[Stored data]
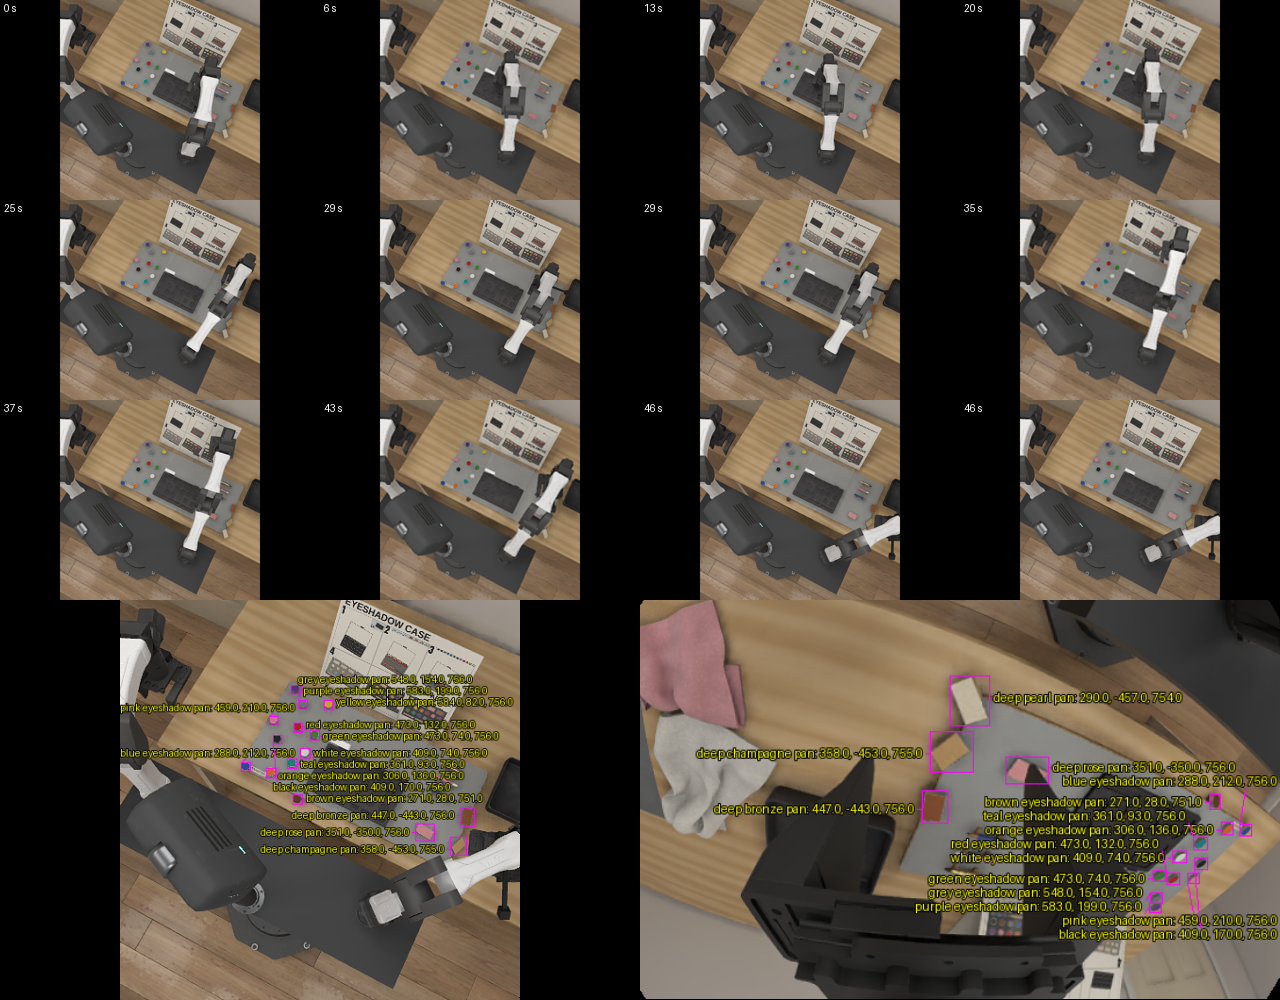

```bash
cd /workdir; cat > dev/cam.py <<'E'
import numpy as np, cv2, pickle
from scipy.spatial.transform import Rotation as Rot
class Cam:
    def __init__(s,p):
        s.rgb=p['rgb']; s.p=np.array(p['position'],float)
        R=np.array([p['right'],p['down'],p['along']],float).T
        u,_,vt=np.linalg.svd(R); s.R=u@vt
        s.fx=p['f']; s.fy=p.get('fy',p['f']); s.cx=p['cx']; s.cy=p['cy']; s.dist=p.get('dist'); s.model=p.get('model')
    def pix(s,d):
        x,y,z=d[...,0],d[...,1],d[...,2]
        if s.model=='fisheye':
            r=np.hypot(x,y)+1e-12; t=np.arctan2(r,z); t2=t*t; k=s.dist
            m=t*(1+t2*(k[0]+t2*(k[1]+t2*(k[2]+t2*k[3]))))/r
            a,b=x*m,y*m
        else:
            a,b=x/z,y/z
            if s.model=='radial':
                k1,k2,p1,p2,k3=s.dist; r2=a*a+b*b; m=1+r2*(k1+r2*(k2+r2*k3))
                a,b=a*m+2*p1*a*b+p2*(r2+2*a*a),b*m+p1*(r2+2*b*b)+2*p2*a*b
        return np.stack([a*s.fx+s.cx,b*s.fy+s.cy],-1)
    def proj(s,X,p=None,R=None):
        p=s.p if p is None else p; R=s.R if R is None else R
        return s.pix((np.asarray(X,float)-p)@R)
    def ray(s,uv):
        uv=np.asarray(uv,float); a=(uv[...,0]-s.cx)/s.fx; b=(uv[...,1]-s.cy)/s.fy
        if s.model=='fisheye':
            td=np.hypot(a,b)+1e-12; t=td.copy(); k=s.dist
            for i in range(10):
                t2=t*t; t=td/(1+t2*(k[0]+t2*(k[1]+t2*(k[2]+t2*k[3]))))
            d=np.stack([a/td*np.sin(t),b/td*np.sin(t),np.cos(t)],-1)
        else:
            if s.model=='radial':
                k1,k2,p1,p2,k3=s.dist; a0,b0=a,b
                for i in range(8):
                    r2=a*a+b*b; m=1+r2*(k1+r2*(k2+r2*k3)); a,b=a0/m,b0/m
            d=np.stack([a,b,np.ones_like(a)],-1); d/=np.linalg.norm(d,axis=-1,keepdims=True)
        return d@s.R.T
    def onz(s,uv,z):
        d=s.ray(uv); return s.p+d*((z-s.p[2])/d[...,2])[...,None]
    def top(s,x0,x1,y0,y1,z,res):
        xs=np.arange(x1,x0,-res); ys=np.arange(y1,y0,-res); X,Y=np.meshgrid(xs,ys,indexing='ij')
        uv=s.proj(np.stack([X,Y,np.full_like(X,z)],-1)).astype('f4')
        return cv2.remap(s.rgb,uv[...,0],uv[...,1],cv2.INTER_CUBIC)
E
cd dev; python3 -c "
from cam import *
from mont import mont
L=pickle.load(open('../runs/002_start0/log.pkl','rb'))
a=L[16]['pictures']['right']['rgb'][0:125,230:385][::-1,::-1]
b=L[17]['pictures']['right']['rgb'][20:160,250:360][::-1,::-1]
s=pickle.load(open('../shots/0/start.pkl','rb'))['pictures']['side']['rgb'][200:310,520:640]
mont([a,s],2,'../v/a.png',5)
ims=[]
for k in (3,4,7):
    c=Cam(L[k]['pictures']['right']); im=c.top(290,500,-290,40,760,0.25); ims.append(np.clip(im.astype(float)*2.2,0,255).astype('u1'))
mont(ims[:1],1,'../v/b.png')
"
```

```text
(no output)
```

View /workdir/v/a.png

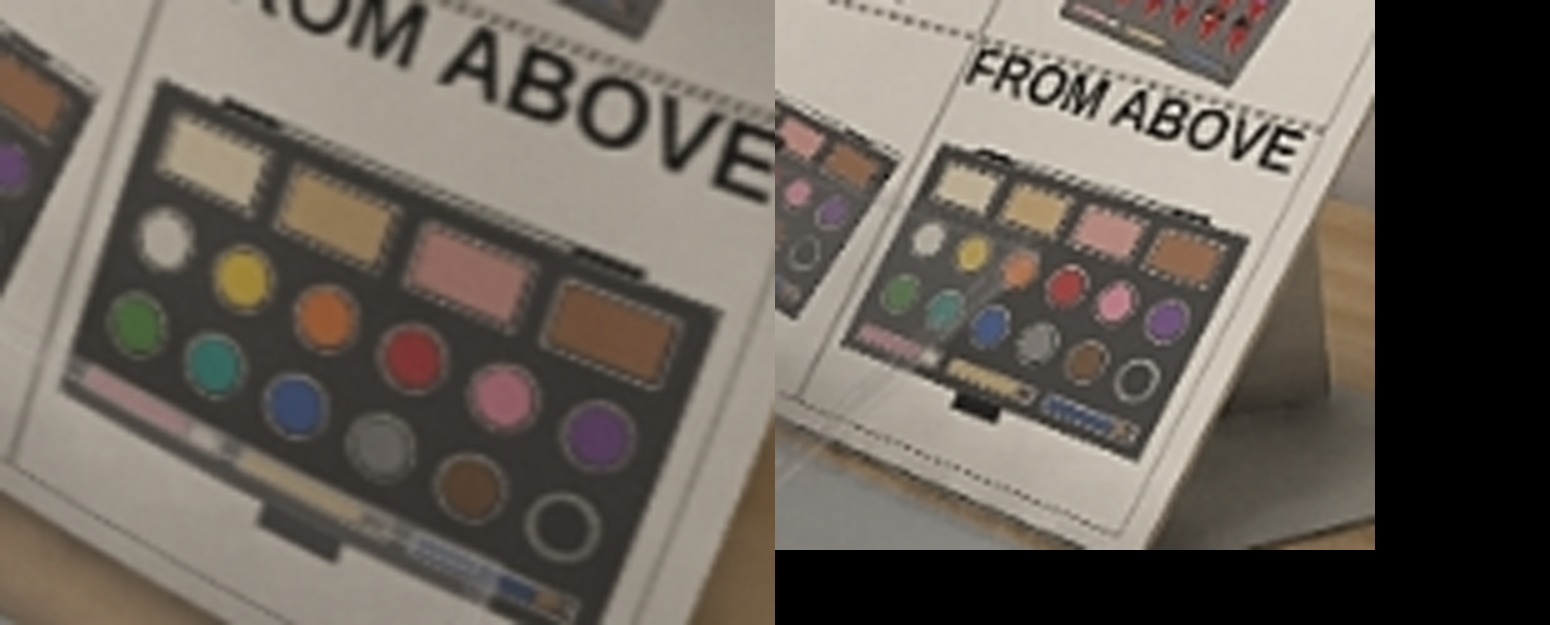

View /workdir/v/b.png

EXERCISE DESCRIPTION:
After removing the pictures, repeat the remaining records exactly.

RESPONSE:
```bash
cd /workdir; cat > dev/cam.py <<'E'
import numpy as np, cv2, pickle
from scipy.spatial.transform import Rotation as Rot
class Cam:
    def __init__(s,p):
        s.rgb=p['rgb']; s.p=np.array(p['position'],float)
        R=np.array([p['right'],p['down'],p['along']],float).T
        u,_,vt=np.linalg.svd(R); s.R=u@vt
        s.fx=p['f']; s.fy=p.get('fy',p['f']); s.cx=p['cx']; s.cy=p['cy']; s.dist=p.get('dist'); s.model=p.get('model')
    def pix(s,d):
        x,y,z=d[...,0],d[...,1],d[...,2]
        if s.model=='fisheye':
            r=np.hypot(x,y)+1e-12; t=np.arctan2(r,z); t2=t*t; k=s.dist
            m=t*(1+t2*(k[0]+t2*(k[1]+t2*(k[2]+t2*k[3]))))/r
            a,b=x*m,y*m
        else:
            a,b=x/z,y/z
            if s.model=='radial':
                k1,k2,p1,p2,k3=s.dist; r2=a*a+b*b; m=1+r2*(k1+r2*(k2+r2*k3))
                a,b=a*m+2*p1*a*b+p2*(r2+2*a*a),b*m+p1*(r2+2*b*b)+2*p2*a*b
        return np.stack([a*s.fx+s.cx,b*s.fy+s.cy],-1)
    def proj(s,X,p=None,R=None):
        p=s.p if p is None else p; R=s.R if R is None else R
        return s.pix((np.asarray(X,float)-p)@R)
    def ray(s,uv):
        uv=np.asarray(uv,float); a=(uv[...,0]-s.cx)/s.fx; b=(uv[...,1]-s.cy)/s.fy
        if s.model=='fisheye':
            td=np.hypot(a,b)+1e-12; t=td.copy(); k=s.dist
            for i in range(10):
                t2=t*t; t=td/(1+t2*(k[0]+t2*(k[1]+t2*(k[2]+t2*k[3]))))
            d=np.stack([a/td*np.sin(t),b/td*np.sin(t),np.cos(t)],-1)
        else:
            if s.model=='radial':
                k1,k2,p1,p2,k3=s.dist; a0,b0=a,b
                for i in range(8):
                    r2=a*a+b*b; m=1+r2*(k1+r2*(k2+r2*k3)); a,b=a0/m,b0/m
            d=np.stack([a,b,np.ones_like(a)],-1); d/=np.linalg.norm(d,axis=-1,keepdims=True)
        return d@s.R.T
    def onz(s,uv,z):
        d=s.ray(uv); return s.p+d*((z-s.p[2])/d[...,2])[...,None]
    def top(s,x0,x1,y0,y1,z,res):
        xs=np.arange(x1,x0,-res); ys=np.arange(y1,y0,-res); X,Y=np.meshgrid(xs,ys,indexing='ij')
        uv=s.proj(np.stack([X,Y,np.full_like(X,z)],-1)).astype('f4')
        return cv2.remap(s.rgb,uv[...,0],uv[...,1],cv2.INTER_CUBIC)
E
cd dev; python3 -c "
from cam import *
from mont import mont
L=pickle.load(open('../runs/002_start0/log.pkl','rb'))
a=L[16]['pictures']['right']['rgb'][0:125,230:385][::-1,::-1]
b=L[17]['pictures']['right']['rgb'][20:160,250:360][::-1,::-1]
s=pickle.load(open('../shots/0/start.pkl','rb'))['pictures']['side']['rgb'][200:310,520:640]
mont([a,s],2,'../v/a.png',5)
ims=[]
for k in (3,4,7):
    c=Cam(L[k]['pictures']['right']); im=c.top(290,500,-290,40,760,0.25); ims.append(np.clip(im.astype(float)*2.2,0,255).astype('u1'))
mont(ims[:1],1,'../v/b.png')
"
```

```text
(no output)
```

View /workdir/v/a.png


View /workdir/v/b.png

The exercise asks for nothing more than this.